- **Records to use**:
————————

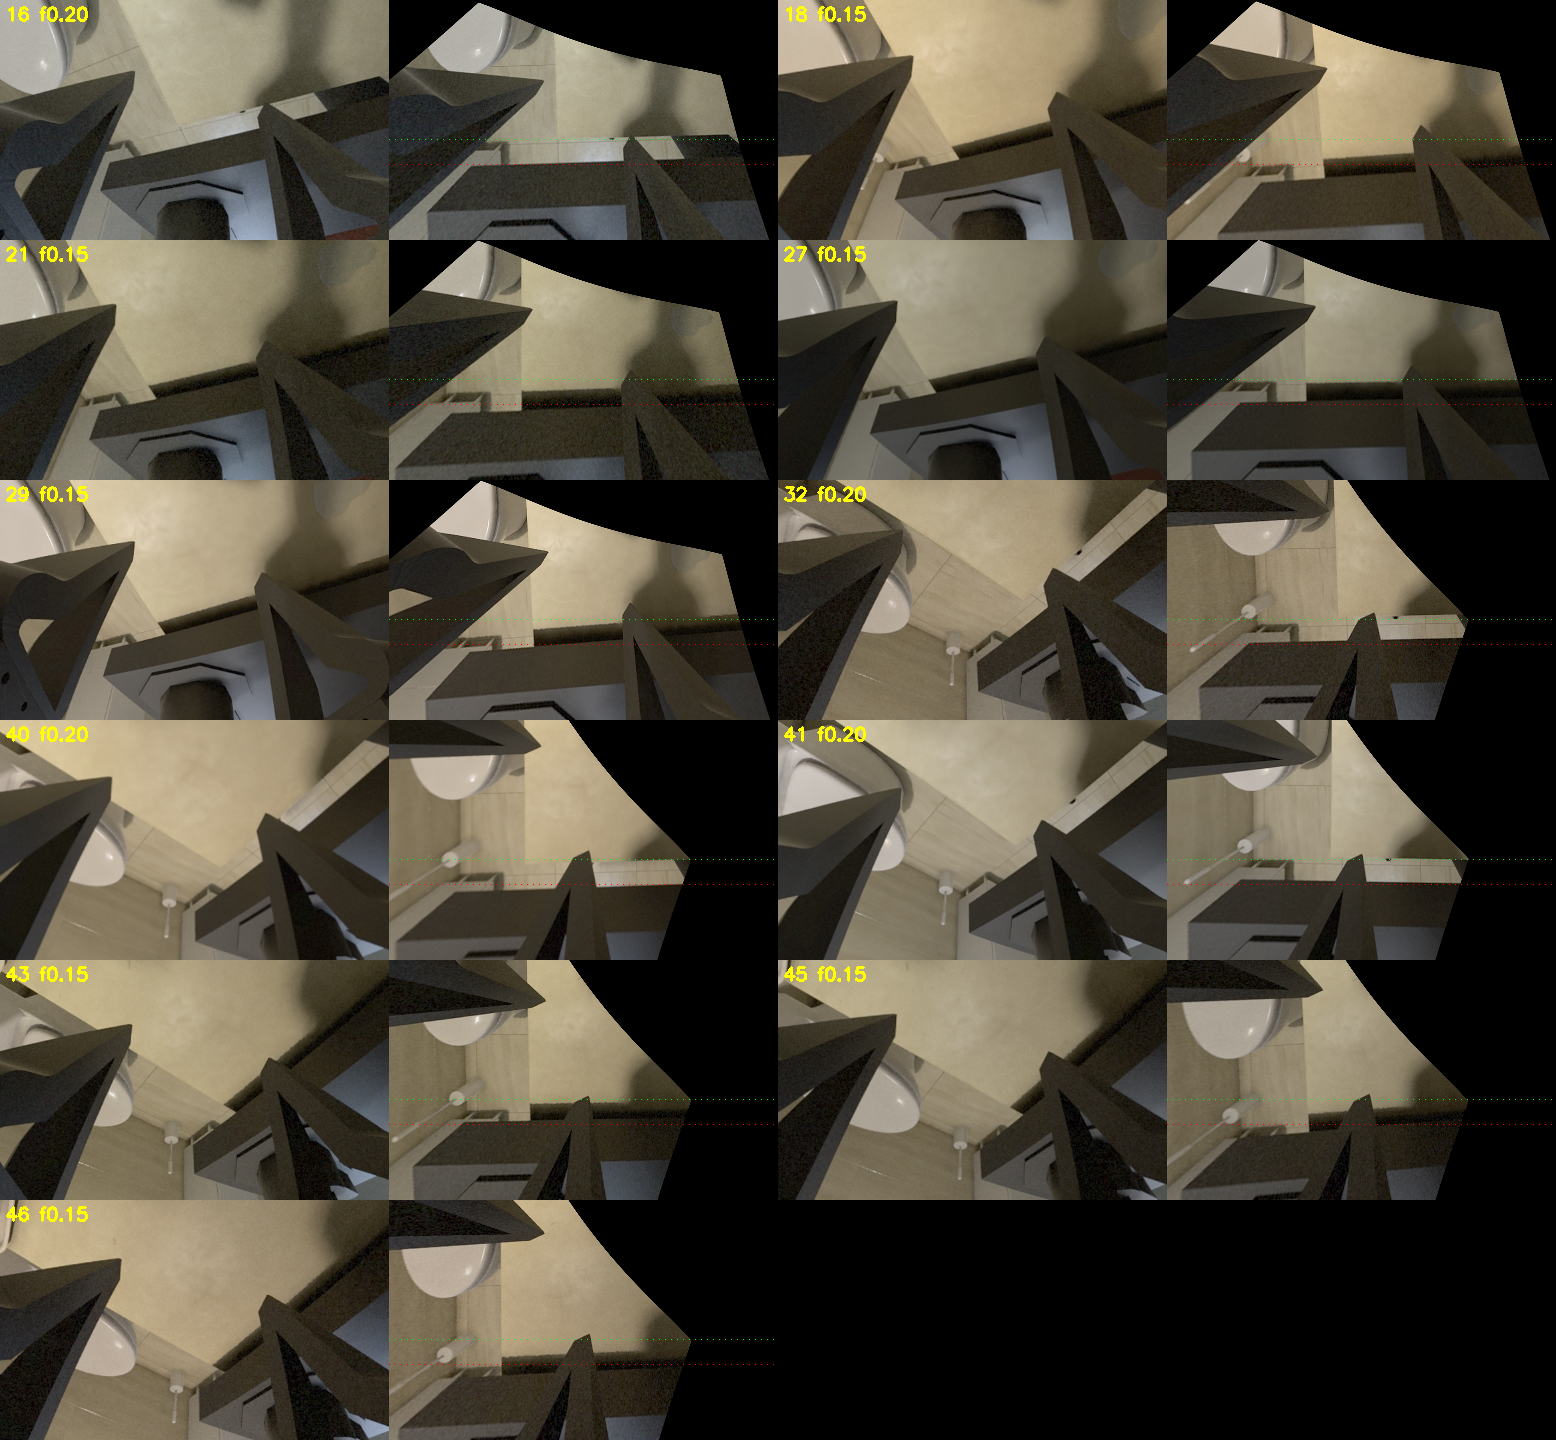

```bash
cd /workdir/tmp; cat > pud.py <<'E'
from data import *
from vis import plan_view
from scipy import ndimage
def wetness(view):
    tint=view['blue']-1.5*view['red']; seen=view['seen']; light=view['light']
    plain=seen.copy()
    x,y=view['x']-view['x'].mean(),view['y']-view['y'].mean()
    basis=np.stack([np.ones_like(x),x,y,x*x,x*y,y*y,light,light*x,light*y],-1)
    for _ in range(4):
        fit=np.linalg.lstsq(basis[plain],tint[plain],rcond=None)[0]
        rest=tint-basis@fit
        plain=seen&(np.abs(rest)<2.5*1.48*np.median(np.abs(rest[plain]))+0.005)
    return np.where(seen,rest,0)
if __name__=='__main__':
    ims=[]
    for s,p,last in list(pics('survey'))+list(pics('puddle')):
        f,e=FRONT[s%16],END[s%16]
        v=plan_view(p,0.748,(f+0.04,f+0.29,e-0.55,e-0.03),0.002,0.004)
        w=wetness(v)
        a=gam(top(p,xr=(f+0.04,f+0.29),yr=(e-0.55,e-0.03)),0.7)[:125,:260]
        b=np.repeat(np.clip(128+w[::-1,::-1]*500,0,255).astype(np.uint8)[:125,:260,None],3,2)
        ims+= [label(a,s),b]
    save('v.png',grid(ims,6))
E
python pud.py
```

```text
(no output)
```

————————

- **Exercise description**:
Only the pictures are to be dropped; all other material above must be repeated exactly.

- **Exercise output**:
```bash
cd /workdir/tmp; cat > pud.py <<'E'
from data import *
from vis import plan_view
from scipy import ndimage
def wetness(view):
    tint=view['blue']-1.5*view['red']; seen=view['seen']; light=view['light']
    plain=seen.copy()
    x,y=view['x']-view['x'].mean(),view['y']-view['y'].mean()
    basis=np.stack([np.ones_like(x),x,y,x*x,x*y,y*y,light,light*x,light*y],-1)
    for _ in range(4):
        fit=np.linalg.lstsq(basis[plain],tint[plain],rcond=None)[0]
        rest=tint-basis@fit
        plain=seen&(np.abs(rest)<2.5*1.48*np.median(np.abs(rest[plain]))+0.005)
    return np.where(seen,rest,0)
if __name__=='__main__':
    ims=[]
    for s,p,last in list(pics('survey'))+list(pics('puddle')):
        f,e=FRONT[s%16],END[s%16]
        v=plan_view(p,0.748,(f+0.04,f+0.29,e-0.55,e-0.03),0.002,0.004)
        w=wetness(v)
        a=gam(top(p,xr=(f+0.04,f+0.29),yr=(e-0.55,e-0.03)),0.7)[:125,:260]
        b=np.repeat(np.clip(128+w[::-1,::-1]*500,0,255).astype(np.uint8)[:125,:260,None],3,2)
        ims+= [label(a,s),b]
    save('v.png',grid(ims,6))
E
python pud.py
```

```text
(no output)
```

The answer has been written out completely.